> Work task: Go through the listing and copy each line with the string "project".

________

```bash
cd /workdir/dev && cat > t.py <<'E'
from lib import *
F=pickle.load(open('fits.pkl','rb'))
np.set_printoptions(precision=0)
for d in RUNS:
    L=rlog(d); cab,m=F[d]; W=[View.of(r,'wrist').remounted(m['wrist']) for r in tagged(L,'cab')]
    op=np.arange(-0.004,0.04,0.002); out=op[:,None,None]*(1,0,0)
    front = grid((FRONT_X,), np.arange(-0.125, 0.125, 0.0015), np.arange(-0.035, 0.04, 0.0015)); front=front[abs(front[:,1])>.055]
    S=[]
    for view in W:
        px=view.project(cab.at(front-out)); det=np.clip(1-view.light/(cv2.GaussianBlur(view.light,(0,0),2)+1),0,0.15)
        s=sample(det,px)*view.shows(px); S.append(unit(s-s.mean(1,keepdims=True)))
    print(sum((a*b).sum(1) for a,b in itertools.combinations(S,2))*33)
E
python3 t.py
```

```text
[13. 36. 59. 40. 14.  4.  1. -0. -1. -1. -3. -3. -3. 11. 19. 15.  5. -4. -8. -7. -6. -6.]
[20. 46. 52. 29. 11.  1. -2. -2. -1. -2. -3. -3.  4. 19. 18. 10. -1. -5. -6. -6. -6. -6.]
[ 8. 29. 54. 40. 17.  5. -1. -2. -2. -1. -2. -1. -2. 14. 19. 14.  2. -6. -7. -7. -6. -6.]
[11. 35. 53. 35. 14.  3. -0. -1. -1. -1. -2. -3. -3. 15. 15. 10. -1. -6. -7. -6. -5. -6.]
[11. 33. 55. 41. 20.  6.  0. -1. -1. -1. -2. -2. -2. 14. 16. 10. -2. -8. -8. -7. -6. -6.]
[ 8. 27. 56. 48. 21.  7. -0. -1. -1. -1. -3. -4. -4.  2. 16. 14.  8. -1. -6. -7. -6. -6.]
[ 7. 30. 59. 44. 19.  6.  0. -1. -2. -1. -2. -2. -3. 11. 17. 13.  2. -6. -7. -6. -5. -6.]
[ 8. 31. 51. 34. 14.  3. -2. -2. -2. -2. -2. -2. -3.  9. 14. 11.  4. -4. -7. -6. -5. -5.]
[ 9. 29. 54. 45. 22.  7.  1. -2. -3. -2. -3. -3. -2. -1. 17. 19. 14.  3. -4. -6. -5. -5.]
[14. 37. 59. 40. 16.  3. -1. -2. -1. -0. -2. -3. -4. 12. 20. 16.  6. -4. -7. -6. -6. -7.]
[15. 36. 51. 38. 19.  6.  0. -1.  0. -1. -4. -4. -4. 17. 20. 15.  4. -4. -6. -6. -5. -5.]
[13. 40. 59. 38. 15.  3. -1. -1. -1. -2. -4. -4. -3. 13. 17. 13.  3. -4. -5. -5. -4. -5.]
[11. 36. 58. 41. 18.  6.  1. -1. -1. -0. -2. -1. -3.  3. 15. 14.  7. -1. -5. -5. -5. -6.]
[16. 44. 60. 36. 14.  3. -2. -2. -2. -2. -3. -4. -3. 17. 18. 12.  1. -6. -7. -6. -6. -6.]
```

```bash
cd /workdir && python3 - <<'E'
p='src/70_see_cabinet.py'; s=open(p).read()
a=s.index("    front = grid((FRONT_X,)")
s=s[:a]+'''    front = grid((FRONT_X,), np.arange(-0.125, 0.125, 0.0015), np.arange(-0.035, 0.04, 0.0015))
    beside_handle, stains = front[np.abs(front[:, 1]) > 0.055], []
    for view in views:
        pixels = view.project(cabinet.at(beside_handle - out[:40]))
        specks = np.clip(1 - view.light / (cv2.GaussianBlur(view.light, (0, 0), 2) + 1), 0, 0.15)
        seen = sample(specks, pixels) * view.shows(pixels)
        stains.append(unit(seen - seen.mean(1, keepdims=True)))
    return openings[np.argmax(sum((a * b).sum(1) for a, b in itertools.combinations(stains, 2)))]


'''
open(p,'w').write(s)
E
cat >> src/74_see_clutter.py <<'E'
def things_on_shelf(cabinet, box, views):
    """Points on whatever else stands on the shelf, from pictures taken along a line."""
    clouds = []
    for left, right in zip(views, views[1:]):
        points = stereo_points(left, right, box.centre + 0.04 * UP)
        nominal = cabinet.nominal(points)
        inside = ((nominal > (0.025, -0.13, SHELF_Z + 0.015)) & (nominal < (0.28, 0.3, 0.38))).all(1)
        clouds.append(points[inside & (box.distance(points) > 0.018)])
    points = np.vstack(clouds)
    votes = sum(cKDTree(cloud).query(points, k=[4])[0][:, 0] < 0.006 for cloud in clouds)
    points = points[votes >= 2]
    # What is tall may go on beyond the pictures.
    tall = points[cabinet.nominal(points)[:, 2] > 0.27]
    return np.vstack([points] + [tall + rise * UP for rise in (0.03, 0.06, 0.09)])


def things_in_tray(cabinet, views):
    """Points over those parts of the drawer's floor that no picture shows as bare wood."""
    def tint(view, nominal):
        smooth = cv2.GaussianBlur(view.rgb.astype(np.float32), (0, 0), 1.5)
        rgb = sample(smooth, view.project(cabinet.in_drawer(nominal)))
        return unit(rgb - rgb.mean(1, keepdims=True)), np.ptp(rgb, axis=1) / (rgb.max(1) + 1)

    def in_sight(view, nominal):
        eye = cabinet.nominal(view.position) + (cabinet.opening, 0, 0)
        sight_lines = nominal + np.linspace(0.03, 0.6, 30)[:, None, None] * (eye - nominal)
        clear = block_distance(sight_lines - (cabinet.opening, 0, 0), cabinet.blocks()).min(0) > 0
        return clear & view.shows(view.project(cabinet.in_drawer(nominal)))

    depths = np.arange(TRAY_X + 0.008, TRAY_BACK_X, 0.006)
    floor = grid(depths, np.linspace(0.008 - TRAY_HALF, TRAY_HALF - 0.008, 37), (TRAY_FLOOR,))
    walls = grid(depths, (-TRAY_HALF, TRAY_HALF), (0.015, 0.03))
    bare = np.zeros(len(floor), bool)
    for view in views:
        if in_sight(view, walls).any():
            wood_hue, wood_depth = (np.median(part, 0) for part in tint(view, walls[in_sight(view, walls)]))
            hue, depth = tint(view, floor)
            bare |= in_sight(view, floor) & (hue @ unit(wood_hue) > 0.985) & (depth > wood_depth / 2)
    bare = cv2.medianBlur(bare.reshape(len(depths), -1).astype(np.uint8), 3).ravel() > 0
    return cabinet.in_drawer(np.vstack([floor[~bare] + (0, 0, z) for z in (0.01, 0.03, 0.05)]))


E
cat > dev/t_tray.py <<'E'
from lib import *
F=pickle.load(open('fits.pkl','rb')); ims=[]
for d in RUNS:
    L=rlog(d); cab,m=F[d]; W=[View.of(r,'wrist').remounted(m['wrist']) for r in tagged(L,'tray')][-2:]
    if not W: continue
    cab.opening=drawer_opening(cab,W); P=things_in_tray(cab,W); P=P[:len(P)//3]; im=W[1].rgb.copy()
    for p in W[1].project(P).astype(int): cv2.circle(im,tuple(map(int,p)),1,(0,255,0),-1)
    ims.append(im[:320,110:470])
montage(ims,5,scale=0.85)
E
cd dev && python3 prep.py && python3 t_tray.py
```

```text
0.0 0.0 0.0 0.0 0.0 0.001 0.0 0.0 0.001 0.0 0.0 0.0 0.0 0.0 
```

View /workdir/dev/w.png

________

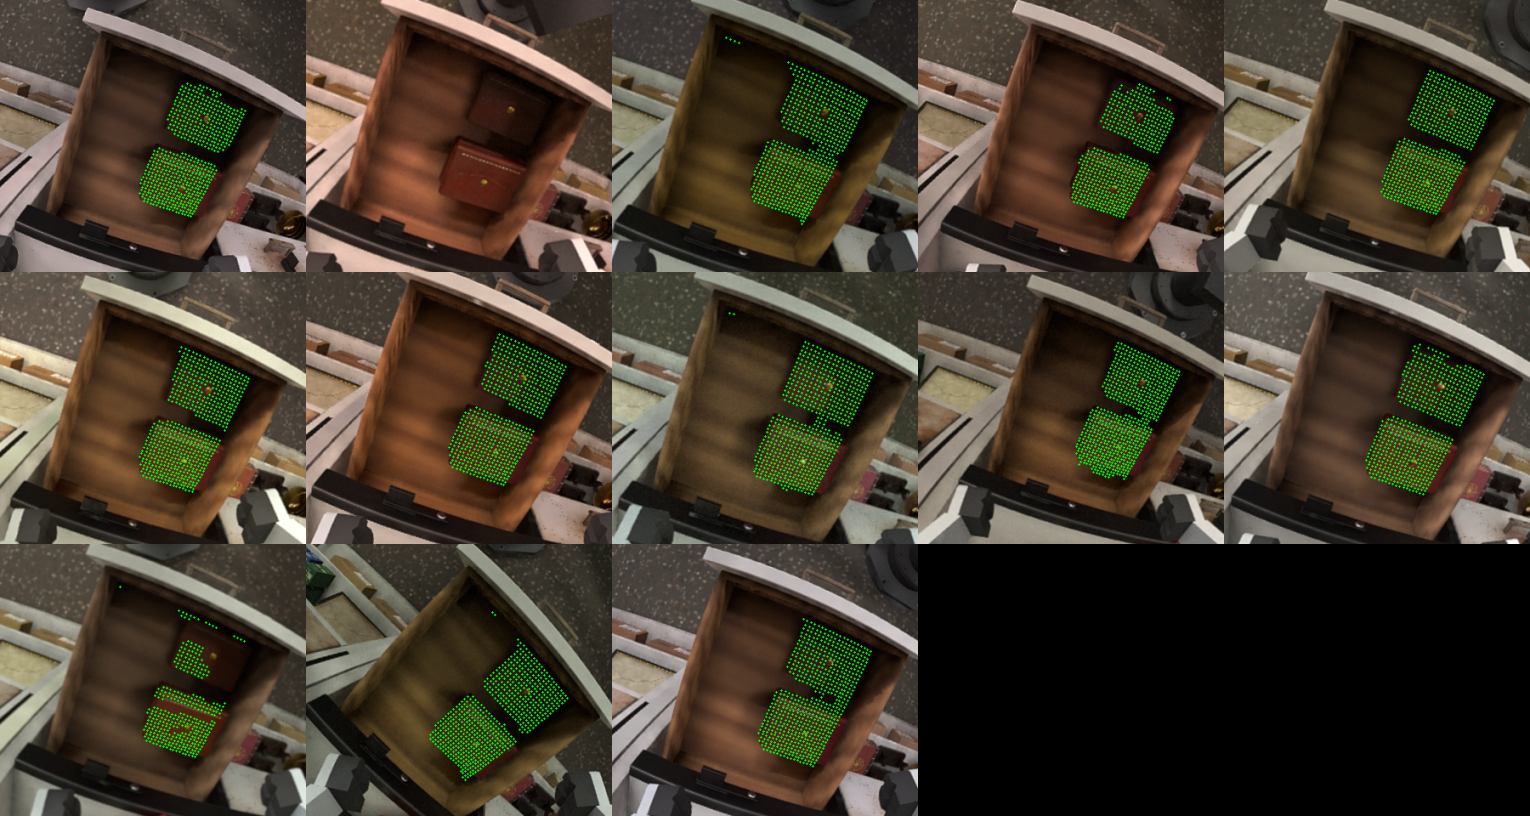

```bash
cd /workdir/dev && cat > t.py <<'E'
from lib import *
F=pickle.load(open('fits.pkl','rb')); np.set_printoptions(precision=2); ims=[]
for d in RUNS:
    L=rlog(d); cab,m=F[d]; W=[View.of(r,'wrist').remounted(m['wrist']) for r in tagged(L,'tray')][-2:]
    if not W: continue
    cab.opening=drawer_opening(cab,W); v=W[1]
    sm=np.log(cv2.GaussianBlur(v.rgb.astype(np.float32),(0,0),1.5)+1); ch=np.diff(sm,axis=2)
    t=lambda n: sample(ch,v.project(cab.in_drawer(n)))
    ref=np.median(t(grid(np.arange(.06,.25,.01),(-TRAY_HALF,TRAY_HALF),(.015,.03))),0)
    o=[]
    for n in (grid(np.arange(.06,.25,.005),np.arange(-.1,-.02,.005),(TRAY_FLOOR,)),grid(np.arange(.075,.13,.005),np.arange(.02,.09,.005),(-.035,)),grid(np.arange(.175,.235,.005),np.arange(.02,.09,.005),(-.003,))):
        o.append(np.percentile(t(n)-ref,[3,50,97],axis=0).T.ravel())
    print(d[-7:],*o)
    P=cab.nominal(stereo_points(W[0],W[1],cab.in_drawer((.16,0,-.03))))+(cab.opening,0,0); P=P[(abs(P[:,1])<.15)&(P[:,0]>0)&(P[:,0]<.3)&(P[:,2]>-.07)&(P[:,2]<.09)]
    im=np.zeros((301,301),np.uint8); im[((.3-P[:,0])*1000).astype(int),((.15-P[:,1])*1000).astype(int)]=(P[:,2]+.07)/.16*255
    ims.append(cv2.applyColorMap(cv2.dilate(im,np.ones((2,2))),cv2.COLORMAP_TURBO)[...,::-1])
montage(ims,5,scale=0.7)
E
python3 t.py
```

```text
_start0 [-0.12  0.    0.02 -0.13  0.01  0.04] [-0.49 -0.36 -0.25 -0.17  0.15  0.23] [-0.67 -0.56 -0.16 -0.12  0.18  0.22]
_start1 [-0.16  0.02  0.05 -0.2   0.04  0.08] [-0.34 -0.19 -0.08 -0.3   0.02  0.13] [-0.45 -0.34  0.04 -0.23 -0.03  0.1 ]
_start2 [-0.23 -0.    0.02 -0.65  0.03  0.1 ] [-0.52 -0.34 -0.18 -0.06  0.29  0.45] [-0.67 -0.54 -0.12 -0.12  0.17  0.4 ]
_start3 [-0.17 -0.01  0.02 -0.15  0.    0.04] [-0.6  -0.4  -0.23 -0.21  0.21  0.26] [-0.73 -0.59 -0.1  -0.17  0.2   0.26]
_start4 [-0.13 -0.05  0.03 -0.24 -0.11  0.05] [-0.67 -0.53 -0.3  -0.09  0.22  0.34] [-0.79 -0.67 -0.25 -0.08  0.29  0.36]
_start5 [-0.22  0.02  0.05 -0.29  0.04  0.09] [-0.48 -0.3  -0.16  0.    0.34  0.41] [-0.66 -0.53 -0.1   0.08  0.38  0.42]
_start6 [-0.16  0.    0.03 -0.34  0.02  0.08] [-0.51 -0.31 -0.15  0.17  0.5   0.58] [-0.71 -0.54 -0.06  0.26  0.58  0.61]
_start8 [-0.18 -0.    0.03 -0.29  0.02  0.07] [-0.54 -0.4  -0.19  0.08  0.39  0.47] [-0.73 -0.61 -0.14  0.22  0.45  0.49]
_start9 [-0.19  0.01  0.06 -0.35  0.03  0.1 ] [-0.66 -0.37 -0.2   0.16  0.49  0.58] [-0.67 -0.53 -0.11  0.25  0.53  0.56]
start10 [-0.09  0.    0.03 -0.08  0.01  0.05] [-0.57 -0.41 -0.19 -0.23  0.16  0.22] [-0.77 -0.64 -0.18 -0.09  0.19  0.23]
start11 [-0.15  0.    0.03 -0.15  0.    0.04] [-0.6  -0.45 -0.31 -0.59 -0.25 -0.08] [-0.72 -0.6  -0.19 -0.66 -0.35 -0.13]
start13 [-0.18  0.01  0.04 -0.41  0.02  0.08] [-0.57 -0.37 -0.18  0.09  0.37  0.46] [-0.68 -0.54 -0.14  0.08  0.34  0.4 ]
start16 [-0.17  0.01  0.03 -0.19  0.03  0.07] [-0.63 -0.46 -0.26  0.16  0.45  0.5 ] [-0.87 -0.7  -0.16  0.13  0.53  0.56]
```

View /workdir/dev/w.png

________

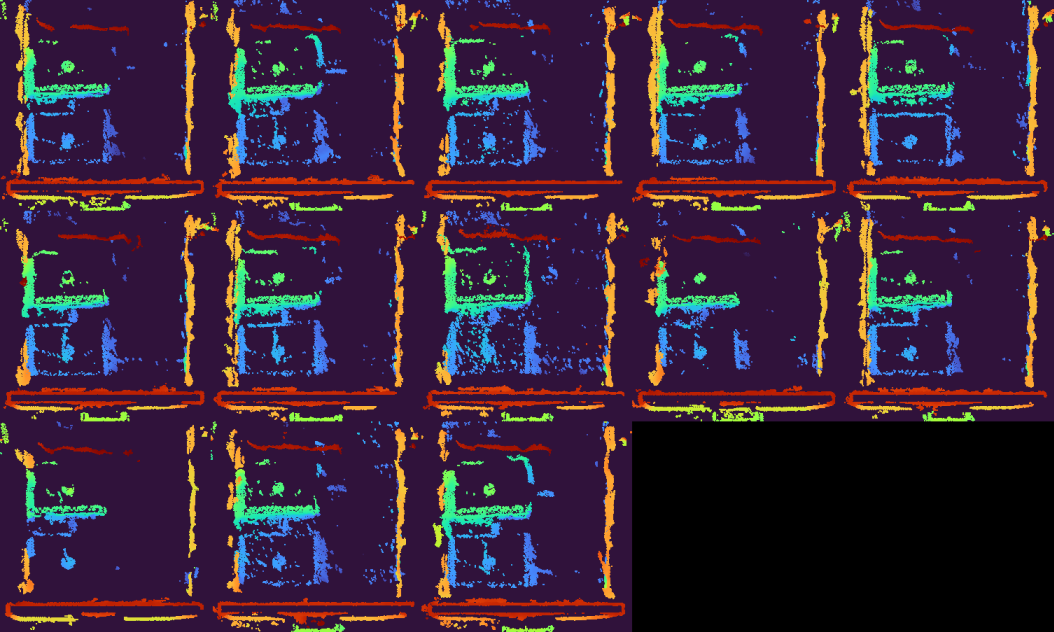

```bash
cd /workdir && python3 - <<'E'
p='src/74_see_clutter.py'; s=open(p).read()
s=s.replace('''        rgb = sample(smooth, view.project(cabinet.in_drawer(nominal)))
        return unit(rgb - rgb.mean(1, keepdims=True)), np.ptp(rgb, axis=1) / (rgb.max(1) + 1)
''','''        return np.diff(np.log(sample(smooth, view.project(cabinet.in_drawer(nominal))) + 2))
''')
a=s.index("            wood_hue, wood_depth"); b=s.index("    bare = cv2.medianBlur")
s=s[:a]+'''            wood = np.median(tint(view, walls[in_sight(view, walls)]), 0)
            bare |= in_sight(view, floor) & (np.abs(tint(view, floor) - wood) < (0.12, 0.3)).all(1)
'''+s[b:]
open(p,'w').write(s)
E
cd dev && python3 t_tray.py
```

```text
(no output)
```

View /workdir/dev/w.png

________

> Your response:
        px=view.project(cab.at(front-out)); det=np.clip(1-view.light/(cv2.GaussianBlur(view.light,(0,0),2)+1),0,0.15)
        pixels = view.project(cabinet.at(beside_handle - out[:40]))
        rgb = sample(smooth, view.project(cabinet.in_drawer(nominal)))
        return clear & view.shows(view.project(cabinet.in_drawer(nominal)))
    for p in W[1].project(P).astype(int): cv2.circle(im,tuple(map(int,p)),1,(0,255,0),-1)
    t=lambda n: sample(ch,v.project(cab.in_drawer(n)))
s=s.replace('''        rgb = sample(smooth, view.project(cabinet.in_drawer(nominal)))
''','''        return np.diff(np.log(sample(smooth, view.project(cabinet.in_drawer(nominal))) + 2))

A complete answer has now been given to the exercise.